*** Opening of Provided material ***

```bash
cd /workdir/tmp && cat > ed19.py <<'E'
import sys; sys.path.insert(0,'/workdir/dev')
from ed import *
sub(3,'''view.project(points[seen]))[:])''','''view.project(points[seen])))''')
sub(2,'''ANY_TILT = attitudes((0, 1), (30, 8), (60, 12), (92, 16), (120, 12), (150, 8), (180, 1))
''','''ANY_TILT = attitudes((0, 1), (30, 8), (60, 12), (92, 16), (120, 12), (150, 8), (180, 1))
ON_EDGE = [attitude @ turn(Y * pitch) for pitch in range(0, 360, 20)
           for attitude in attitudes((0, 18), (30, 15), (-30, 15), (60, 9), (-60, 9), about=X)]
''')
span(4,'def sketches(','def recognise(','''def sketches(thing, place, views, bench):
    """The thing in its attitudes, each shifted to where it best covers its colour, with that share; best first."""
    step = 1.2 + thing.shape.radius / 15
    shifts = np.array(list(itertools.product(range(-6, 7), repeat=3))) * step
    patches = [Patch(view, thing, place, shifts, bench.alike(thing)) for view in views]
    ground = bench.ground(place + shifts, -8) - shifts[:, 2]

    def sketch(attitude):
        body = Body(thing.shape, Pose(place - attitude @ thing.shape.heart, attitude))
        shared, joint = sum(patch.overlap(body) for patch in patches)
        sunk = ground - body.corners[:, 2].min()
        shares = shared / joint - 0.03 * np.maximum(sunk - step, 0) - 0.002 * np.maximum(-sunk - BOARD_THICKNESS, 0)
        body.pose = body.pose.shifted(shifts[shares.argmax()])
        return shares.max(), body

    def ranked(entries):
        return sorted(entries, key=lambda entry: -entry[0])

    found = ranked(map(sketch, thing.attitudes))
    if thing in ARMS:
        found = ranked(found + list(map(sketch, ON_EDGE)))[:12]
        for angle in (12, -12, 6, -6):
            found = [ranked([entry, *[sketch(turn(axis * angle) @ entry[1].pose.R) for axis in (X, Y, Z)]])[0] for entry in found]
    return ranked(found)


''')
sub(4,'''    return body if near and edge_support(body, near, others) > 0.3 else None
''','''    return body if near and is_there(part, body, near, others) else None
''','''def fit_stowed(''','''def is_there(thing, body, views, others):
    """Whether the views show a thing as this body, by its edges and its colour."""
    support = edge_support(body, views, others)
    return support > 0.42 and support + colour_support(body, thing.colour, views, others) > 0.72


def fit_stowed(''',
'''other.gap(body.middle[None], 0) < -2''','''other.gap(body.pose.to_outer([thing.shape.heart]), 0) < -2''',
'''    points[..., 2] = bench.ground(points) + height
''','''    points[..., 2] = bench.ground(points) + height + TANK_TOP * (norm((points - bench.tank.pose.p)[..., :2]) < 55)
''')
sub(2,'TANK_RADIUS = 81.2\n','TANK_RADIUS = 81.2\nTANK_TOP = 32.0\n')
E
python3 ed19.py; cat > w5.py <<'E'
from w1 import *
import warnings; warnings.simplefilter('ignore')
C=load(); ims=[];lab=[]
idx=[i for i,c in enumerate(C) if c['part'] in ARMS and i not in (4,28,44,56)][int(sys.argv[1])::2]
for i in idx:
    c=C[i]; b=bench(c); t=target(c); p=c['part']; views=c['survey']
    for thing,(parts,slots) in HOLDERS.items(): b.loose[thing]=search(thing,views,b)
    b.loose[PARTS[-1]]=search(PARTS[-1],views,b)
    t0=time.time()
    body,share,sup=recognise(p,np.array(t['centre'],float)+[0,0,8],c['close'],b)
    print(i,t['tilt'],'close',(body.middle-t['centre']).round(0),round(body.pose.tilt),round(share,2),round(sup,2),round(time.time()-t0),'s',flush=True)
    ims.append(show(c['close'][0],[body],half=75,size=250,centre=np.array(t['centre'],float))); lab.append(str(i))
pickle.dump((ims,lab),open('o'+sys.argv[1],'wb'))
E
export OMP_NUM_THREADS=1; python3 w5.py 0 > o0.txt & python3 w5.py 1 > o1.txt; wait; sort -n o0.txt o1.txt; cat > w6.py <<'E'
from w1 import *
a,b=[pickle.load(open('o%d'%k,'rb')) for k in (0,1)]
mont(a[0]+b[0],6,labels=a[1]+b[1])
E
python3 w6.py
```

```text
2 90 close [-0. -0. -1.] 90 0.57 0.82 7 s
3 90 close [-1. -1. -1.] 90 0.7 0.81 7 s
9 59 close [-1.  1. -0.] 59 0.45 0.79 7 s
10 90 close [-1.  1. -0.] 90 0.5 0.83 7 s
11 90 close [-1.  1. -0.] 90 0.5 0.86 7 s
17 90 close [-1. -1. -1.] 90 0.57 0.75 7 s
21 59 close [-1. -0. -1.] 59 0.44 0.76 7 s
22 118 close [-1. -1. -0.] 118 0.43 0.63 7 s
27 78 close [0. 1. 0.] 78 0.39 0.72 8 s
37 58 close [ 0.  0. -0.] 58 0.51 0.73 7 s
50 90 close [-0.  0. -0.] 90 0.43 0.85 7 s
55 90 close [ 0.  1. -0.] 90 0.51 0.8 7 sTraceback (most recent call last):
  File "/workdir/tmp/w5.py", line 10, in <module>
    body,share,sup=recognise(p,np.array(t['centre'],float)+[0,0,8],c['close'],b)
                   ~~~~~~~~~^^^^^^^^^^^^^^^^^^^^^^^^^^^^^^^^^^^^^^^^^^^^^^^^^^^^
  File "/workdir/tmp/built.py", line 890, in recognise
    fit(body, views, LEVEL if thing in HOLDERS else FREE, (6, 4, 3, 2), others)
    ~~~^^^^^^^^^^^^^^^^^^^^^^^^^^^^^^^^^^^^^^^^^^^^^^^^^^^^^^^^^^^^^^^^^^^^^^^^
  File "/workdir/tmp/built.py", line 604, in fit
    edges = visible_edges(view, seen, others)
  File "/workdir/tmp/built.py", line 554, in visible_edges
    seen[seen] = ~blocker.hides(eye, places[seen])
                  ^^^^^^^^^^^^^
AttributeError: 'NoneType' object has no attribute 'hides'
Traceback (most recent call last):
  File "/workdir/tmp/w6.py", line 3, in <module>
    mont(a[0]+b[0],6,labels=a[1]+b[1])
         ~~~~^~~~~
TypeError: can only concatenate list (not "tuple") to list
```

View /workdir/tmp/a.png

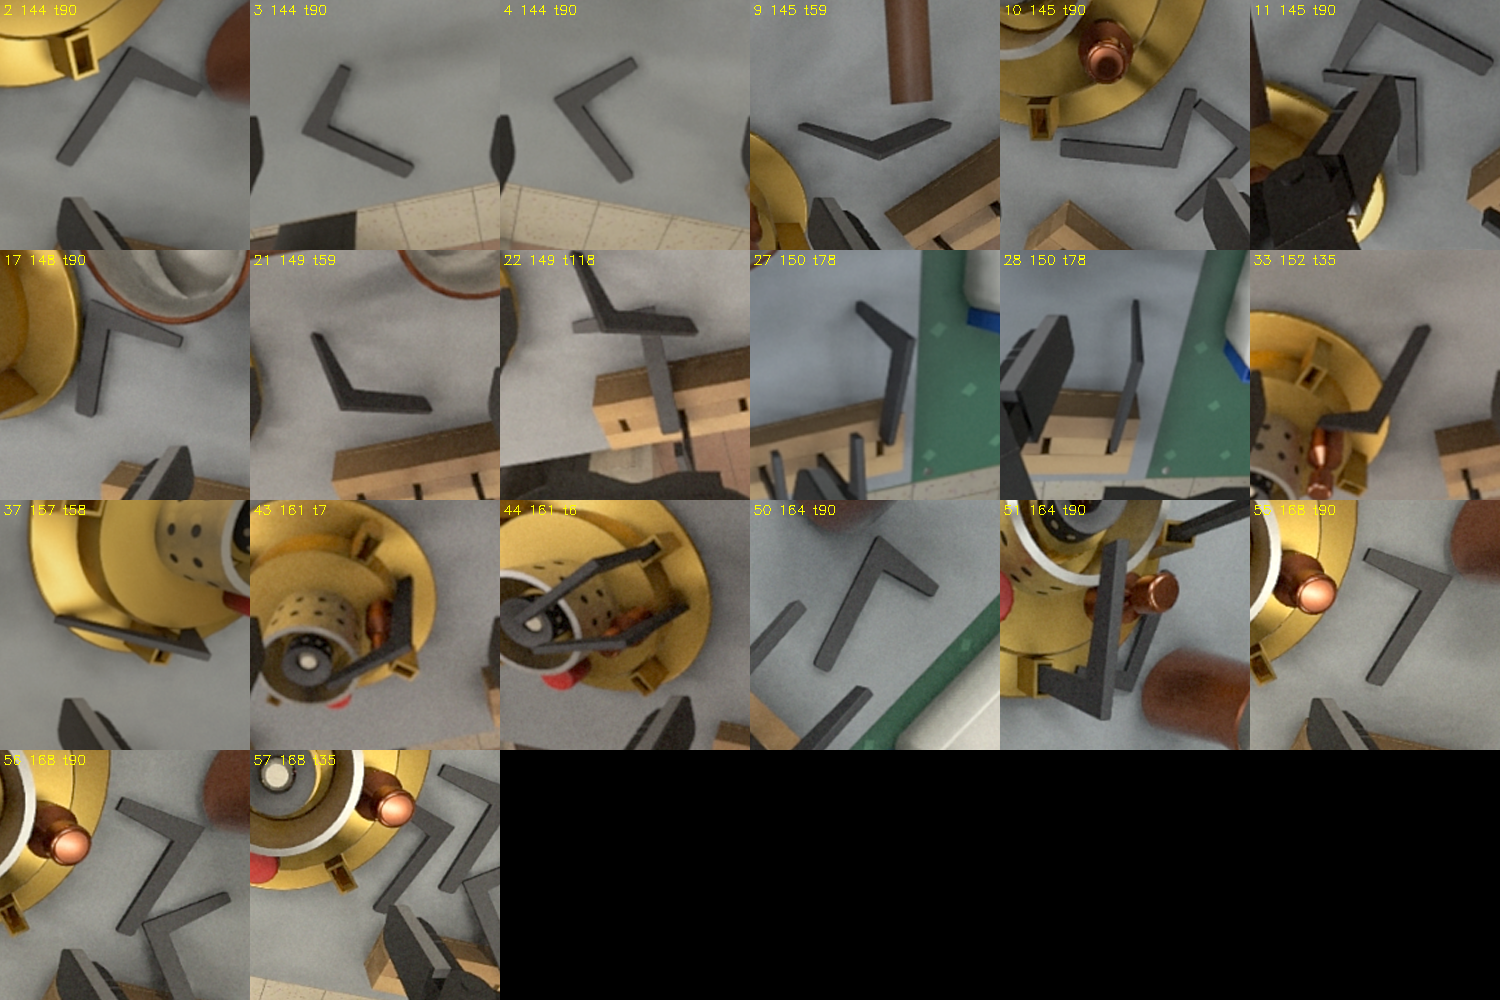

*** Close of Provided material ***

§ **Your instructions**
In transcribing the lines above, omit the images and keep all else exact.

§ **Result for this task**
```bash
cd /workdir/tmp && cat > ed19.py <<'E'
import sys; sys.path.insert(0,'/workdir/dev')
from ed import *
sub(3,'''view.project(points[seen]))[:])''','''view.project(points[seen])))''')
sub(2,'''ANY_TILT = attitudes((0, 1), (30, 8), (60, 12), (92, 16), (120, 12), (150, 8), (180, 1))
''','''ANY_TILT = attitudes((0, 1), (30, 8), (60, 12), (92, 16), (120, 12), (150, 8), (180, 1))
ON_EDGE = [attitude @ turn(Y * pitch) for pitch in range(0, 360, 20)
           for attitude in attitudes((0, 18), (30, 15), (-30, 15), (60, 9), (-60, 9), about=X)]
''')
span(4,'def sketches(','def recognise(','''def sketches(thing, place, views, bench):
    """The thing in its attitudes, each shifted to where it best covers its colour, with that share; best first."""
    step = 1.2 + thing.shape.radius / 15
    shifts = np.array(list(itertools.product(range(-6, 7), repeat=3))) * step
    patches = [Patch(view, thing, place, shifts, bench.alike(thing)) for view in views]
    ground = bench.ground(place + shifts, -8) - shifts[:, 2]

    def sketch(attitude):
        body = Body(thing.shape, Pose(place - attitude @ thing.shape.heart, attitude))
        shared, joint = sum(patch.overlap(body) for patch in patches)
        sunk = ground - body.corners[:, 2].min()
        shares = shared / joint - 0.03 * np.maximum(sunk - step, 0) - 0.002 * np.maximum(-sunk - BOARD_THICKNESS, 0)
        body.pose = body.pose.shifted(shifts[shares.argmax()])
        return shares.max(), body

    def ranked(entries):
        return sorted(entries, key=lambda entry: -entry[0])

    found = ranked(map(sketch, thing.attitudes))
    if thing in ARMS:
        found = ranked(found + list(map(sketch, ON_EDGE)))[:12]
        for angle in (12, -12, 6, -6):
            found = [ranked([entry, *[sketch(turn(axis * angle) @ entry[1].pose.R) for axis in (X, Y, Z)]])[0] for entry in found]
    return ranked(found)


''')
sub(4,'''    return body if near and edge_support(body, near, others) > 0.3 else None
''','''    return body if near and is_there(part, body, near, others) else None
''','''def fit_stowed(''','''def is_there(thing, body, views, others):
    """Whether the views show a thing as this body, by its edges and its colour."""
    support = edge_support(body, views, others)
    return support > 0.42 and support + colour_support(body, thing.colour, views, others) > 0.72


def fit_stowed(''',
'''other.gap(body.middle[None], 0) < -2''','''other.gap(body.pose.to_outer([thing.shape.heart]), 0) < -2''',
'''    points[..., 2] = bench.ground(points) + height
''','''    points[..., 2] = bench.ground(points) + height + TANK_TOP * (norm((points - bench.tank.pose.p)[..., :2]) < 55)
''')
sub(2,'TANK_RADIUS = 81.2\n','TANK_RADIUS = 81.2\nTANK_TOP = 32.0\n')
E
python3 ed19.py; cat > w5.py <<'E'
from w1 import *
import warnings; warnings.simplefilter('ignore')
C=load(); ims=[];lab=[]
idx=[i for i,c in enumerate(C) if c['part'] in ARMS and i not in (4,28,44,56)][int(sys.argv[1])::2]
for i in idx:
    c=C[i]; b=bench(c); t=target(c); p=c['part']; views=c['survey']
    for thing,(parts,slots) in HOLDERS.items(): b.loose[thing]=search(thing,views,b)
    b.loose[PARTS[-1]]=search(PARTS[-1],views,b)
    t0=time.time()
    body,share,sup=recognise(p,np.array(t['centre'],float)+[0,0,8],c['close'],b)
    print(i,t['tilt'],'close',(body.middle-t['centre']).round(0),round(body.pose.tilt),round(share,2),round(sup,2),round(time.time()-t0),'s',flush=True)
    ims.append(show(c['close'][0],[body],half=75,size=250,centre=np.array(t['centre'],float))); lab.append(str(i))
pickle.dump((ims,lab),open('o'+sys.argv[1],'wb'))
E
export OMP_NUM_THREADS=1; python3 w5.py 0 > o0.txt & python3 w5.py 1 > o1.txt; wait; sort -n o0.txt o1.txt; cat > w6.py <<'E'
from w1 import *
a,b=[pickle.load(open('o%d'%k,'rb')) for k in (0,1)]
mont(a[0]+b[0],6,labels=a[1]+b[1])
E
python3 w6.py
```

```text
2 90 close [-0. -0. -1.] 90 0.57 0.82 7 s
3 90 close [-1. -1. -1.] 90 0.7 0.81 7 s
9 59 close [-1.  1. -0.] 59 0.45 0.79 7 s
10 90 close [-1.  1. -0.] 90 0.5 0.83 7 s
11 90 close [-1.  1. -0.] 90 0.5 0.86 7 s
17 90 close [-1. -1. -1.] 90 0.57 0.75 7 s
21 59 close [-1. -0. -1.] 59 0.44 0.76 7 s
22 118 close [-1. -1. -0.] 118 0.43 0.63 7 s
27 78 close [0. 1. 0.] 78 0.39 0.72 8 s
37 58 close [ 0.  0. -0.] 58 0.51 0.73 7 s
50 90 close [-0.  0. -0.] 90 0.43 0.85 7 s
55 90 close [ 0.  1. -0.] 90 0.51 0.8 7 sTraceback (most recent call last):
  File "/workdir/tmp/w5.py", line 10, in <module>
    body,share,sup=recognise(p,np.array(t['centre'],float)+[0,0,8],c['close'],b)
                   ~~~~~~~~~^^^^^^^^^^^^^^^^^^^^^^^^^^^^^^^^^^^^^^^^^^^^^^^^^^^^
  File "/workdir/tmp/built.py", line 890, in recognise
    fit(body, views, LEVEL if thing in HOLDERS else FREE, (6, 4, 3, 2), others)
    ~~~^^^^^^^^^^^^^^^^^^^^^^^^^^^^^^^^^^^^^^^^^^^^^^^^^^^^^^^^^^^^^^^^^^^^^^^^
  File "/workdir/tmp/built.py", line 604, in fit
    edges = visible_edges(view, seen, others)
  File "/workdir/tmp/built.py", line 554, in visible_edges
    seen[seen] = ~blocker.hides(eye, places[seen])
                  ^^^^^^^^^^^^^
AttributeError: 'NoneType' object has no attribute 'hides'
Traceback (most recent call last):
  File "/workdir/tmp/w6.py", line 3, in <module>
    mont(a[0]+b[0],6,labels=a[1]+b[1])
         ~~~~^~~~~
TypeError: can only concatenate list (not "tuple") to list
```

View /workdir/tmp/a.png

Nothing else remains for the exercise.